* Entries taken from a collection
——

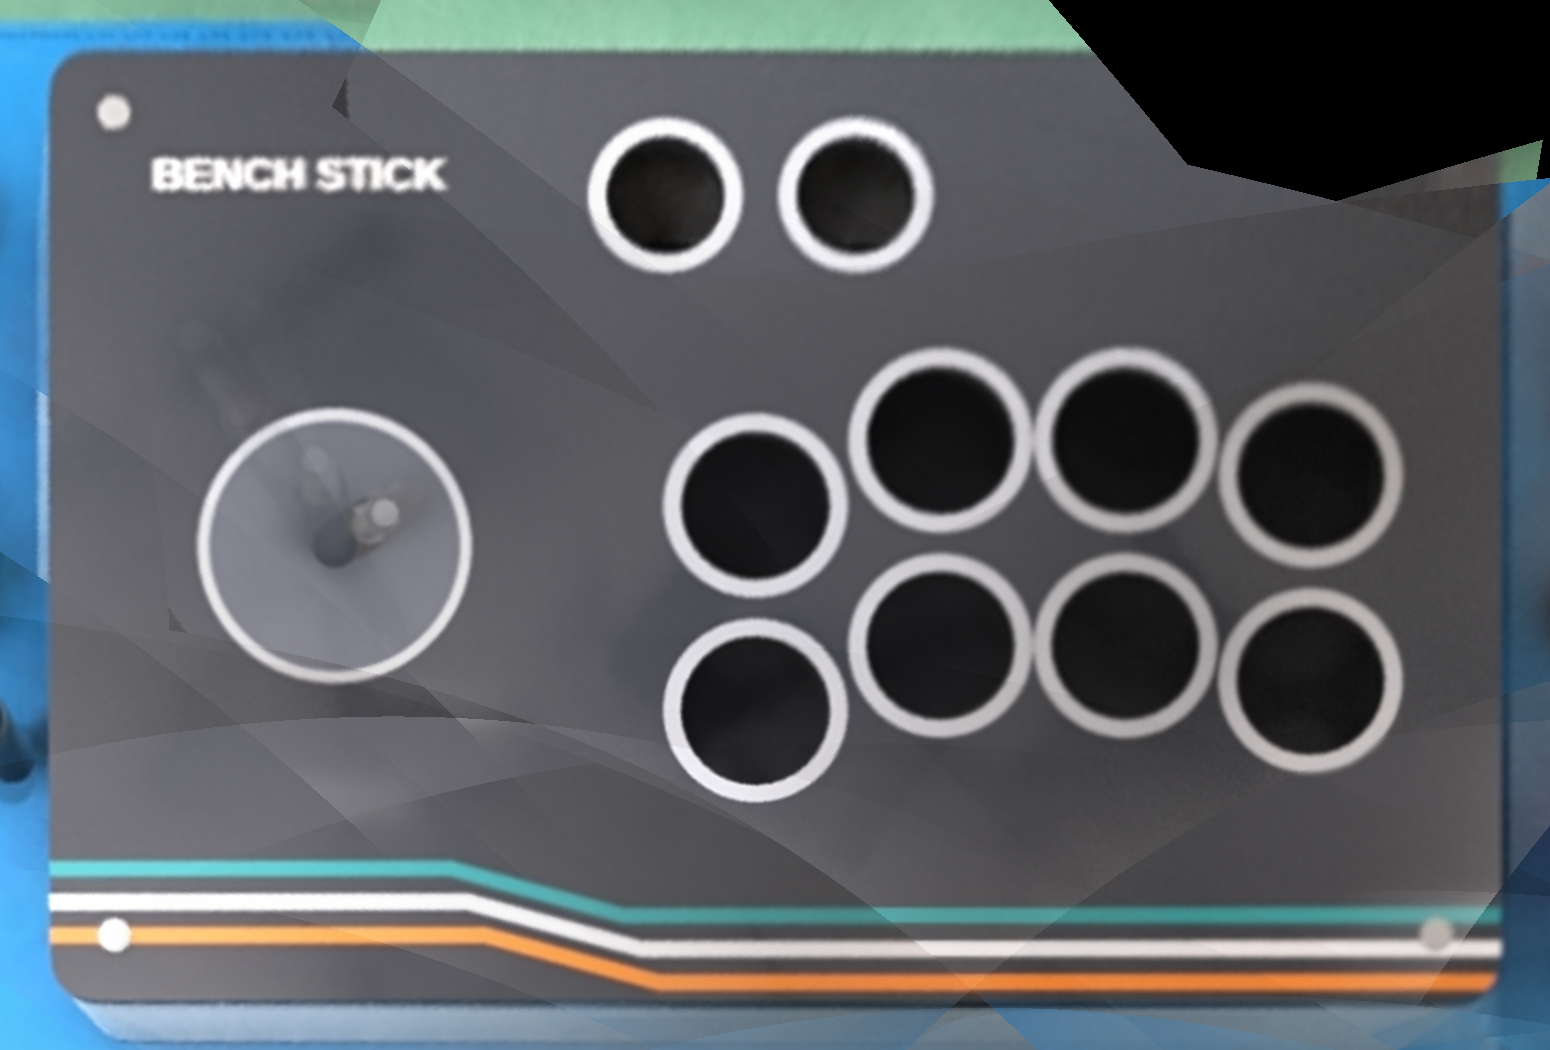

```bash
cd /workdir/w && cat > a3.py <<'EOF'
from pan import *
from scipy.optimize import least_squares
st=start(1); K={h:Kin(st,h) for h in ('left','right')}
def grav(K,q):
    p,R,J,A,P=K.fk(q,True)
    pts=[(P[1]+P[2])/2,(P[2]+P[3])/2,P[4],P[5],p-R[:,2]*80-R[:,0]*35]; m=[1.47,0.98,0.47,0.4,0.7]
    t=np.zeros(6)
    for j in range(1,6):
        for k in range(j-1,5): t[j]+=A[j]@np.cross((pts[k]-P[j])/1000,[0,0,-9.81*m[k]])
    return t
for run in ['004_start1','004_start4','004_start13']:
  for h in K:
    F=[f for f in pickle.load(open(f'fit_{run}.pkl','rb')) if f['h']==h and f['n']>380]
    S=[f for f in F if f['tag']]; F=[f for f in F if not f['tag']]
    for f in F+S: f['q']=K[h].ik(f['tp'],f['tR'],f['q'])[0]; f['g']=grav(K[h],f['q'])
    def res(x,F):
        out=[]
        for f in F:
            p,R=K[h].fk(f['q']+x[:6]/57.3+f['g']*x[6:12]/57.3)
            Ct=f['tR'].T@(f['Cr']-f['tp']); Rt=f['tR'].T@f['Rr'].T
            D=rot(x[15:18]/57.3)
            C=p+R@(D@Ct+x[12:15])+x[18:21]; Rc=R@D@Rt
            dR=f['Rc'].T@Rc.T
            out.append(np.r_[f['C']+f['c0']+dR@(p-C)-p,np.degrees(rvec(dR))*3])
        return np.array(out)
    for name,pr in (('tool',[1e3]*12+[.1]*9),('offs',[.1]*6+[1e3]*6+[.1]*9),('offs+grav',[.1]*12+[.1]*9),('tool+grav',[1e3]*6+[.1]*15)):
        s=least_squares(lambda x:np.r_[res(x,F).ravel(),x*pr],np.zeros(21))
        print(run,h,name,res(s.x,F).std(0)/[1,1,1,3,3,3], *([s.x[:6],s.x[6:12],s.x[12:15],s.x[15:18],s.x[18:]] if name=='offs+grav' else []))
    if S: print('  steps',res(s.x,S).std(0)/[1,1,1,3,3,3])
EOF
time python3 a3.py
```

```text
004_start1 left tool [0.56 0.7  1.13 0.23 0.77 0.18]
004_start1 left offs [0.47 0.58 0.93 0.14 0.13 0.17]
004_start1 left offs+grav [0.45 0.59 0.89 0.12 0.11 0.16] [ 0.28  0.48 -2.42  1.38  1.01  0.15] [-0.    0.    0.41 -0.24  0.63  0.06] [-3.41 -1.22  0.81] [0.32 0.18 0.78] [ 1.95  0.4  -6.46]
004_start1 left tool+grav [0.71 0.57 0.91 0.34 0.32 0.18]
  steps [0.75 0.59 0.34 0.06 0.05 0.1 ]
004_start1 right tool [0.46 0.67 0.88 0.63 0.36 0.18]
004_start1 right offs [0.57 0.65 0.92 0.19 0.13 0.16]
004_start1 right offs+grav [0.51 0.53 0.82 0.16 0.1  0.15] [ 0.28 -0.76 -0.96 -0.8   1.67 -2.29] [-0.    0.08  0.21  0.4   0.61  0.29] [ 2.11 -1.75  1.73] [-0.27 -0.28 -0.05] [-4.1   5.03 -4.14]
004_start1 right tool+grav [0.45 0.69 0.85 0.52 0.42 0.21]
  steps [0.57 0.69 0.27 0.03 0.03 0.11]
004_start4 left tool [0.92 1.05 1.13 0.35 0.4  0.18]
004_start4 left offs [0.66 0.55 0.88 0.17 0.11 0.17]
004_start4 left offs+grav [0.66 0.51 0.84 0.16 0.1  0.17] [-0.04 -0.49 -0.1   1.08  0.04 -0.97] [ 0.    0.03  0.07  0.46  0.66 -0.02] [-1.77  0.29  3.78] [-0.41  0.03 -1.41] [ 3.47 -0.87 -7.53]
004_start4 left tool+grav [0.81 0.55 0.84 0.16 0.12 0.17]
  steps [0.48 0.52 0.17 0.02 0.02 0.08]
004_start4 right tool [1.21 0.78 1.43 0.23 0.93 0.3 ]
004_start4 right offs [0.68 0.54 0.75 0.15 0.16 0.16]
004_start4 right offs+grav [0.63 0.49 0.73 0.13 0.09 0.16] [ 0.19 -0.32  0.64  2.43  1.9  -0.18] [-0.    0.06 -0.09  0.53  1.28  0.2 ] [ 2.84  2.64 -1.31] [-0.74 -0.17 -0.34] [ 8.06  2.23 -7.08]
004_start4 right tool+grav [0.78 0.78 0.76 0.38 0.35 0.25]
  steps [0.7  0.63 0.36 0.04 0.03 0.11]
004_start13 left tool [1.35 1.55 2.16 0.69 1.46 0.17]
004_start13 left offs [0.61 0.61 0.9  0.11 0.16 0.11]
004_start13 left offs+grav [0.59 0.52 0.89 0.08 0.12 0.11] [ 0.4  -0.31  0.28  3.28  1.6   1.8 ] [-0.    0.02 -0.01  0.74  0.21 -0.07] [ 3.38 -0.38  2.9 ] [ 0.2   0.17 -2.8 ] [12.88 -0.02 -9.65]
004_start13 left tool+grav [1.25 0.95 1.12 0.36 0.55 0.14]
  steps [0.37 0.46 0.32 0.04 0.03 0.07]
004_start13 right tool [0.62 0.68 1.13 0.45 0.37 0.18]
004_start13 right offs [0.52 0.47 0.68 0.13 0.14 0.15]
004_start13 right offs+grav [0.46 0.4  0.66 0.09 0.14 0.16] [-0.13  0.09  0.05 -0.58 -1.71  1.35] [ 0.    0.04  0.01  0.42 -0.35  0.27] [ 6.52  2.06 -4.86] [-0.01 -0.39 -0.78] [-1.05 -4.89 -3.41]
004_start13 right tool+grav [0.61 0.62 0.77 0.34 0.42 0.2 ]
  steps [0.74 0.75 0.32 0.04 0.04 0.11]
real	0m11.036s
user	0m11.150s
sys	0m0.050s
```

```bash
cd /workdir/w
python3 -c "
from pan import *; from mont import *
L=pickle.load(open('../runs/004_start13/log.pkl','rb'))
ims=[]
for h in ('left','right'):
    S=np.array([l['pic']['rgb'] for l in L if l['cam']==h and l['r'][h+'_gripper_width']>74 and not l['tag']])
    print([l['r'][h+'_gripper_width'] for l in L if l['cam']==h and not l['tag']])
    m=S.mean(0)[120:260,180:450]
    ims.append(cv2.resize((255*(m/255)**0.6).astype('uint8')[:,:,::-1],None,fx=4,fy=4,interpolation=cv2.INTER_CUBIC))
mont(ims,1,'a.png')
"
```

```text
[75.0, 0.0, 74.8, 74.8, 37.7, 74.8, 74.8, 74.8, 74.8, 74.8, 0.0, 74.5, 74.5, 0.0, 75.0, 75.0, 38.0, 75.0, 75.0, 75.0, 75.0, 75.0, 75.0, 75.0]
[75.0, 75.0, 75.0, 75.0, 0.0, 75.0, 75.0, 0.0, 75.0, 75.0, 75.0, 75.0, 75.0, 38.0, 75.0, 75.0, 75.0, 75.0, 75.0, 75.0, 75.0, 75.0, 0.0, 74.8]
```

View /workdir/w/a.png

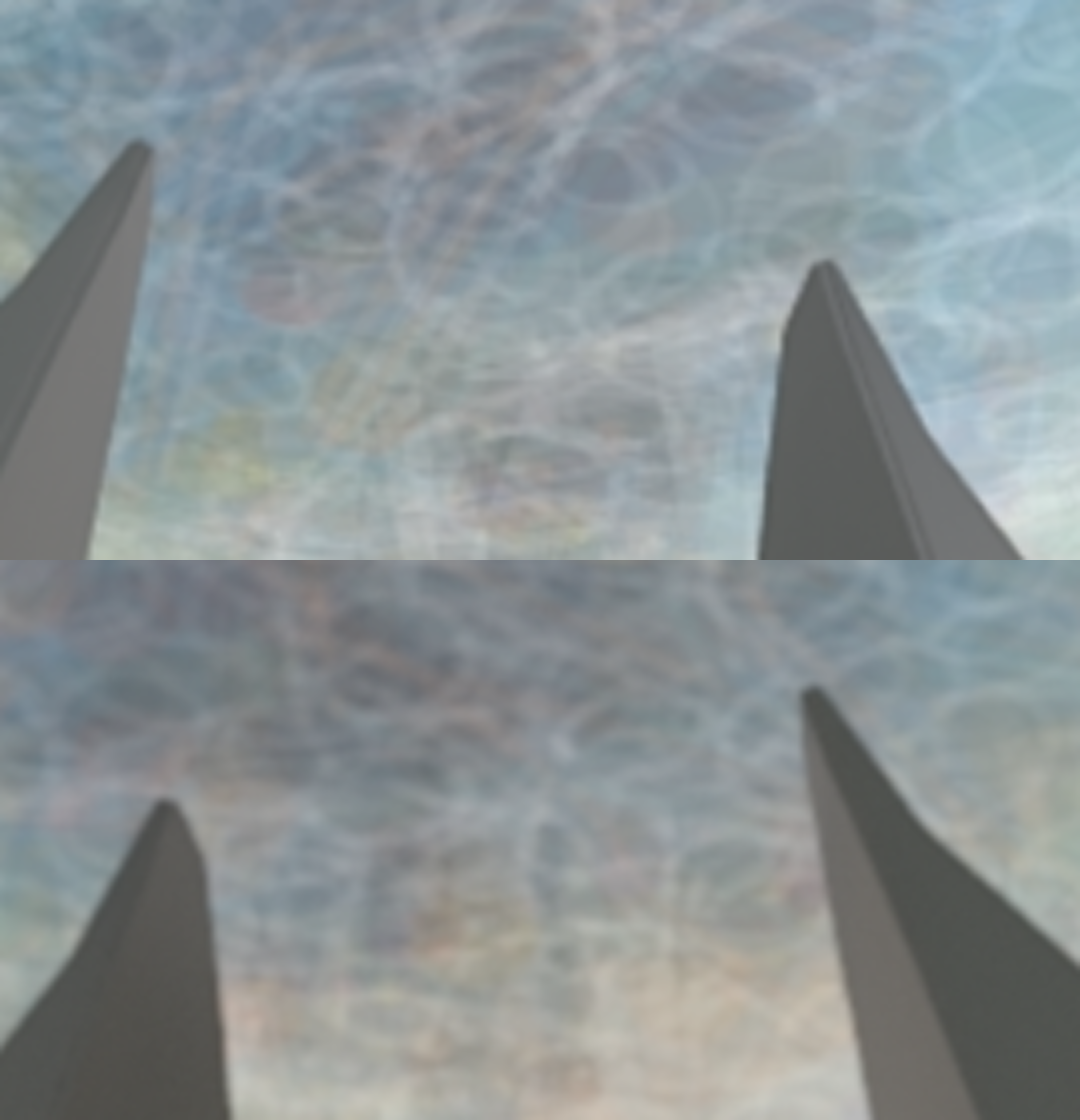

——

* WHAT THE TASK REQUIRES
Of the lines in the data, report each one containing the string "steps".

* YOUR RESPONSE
    if S: print('  steps',res(s.x,S).std(0)/[1,1,1,3,3,3])
  steps [0.75 0.59 0.34 0.06 0.05 0.1 ]
  steps [0.57 0.69 0.27 0.03 0.03 0.11]
  steps [0.48 0.52 0.17 0.02 0.02 0.08]
  steps [0.7  0.63 0.36 0.04 0.03 0.11]
  steps [0.37 0.46 0.32 0.04 0.03 0.07]
  steps [0.74 0.75 0.32 0.04 0.04 0.11]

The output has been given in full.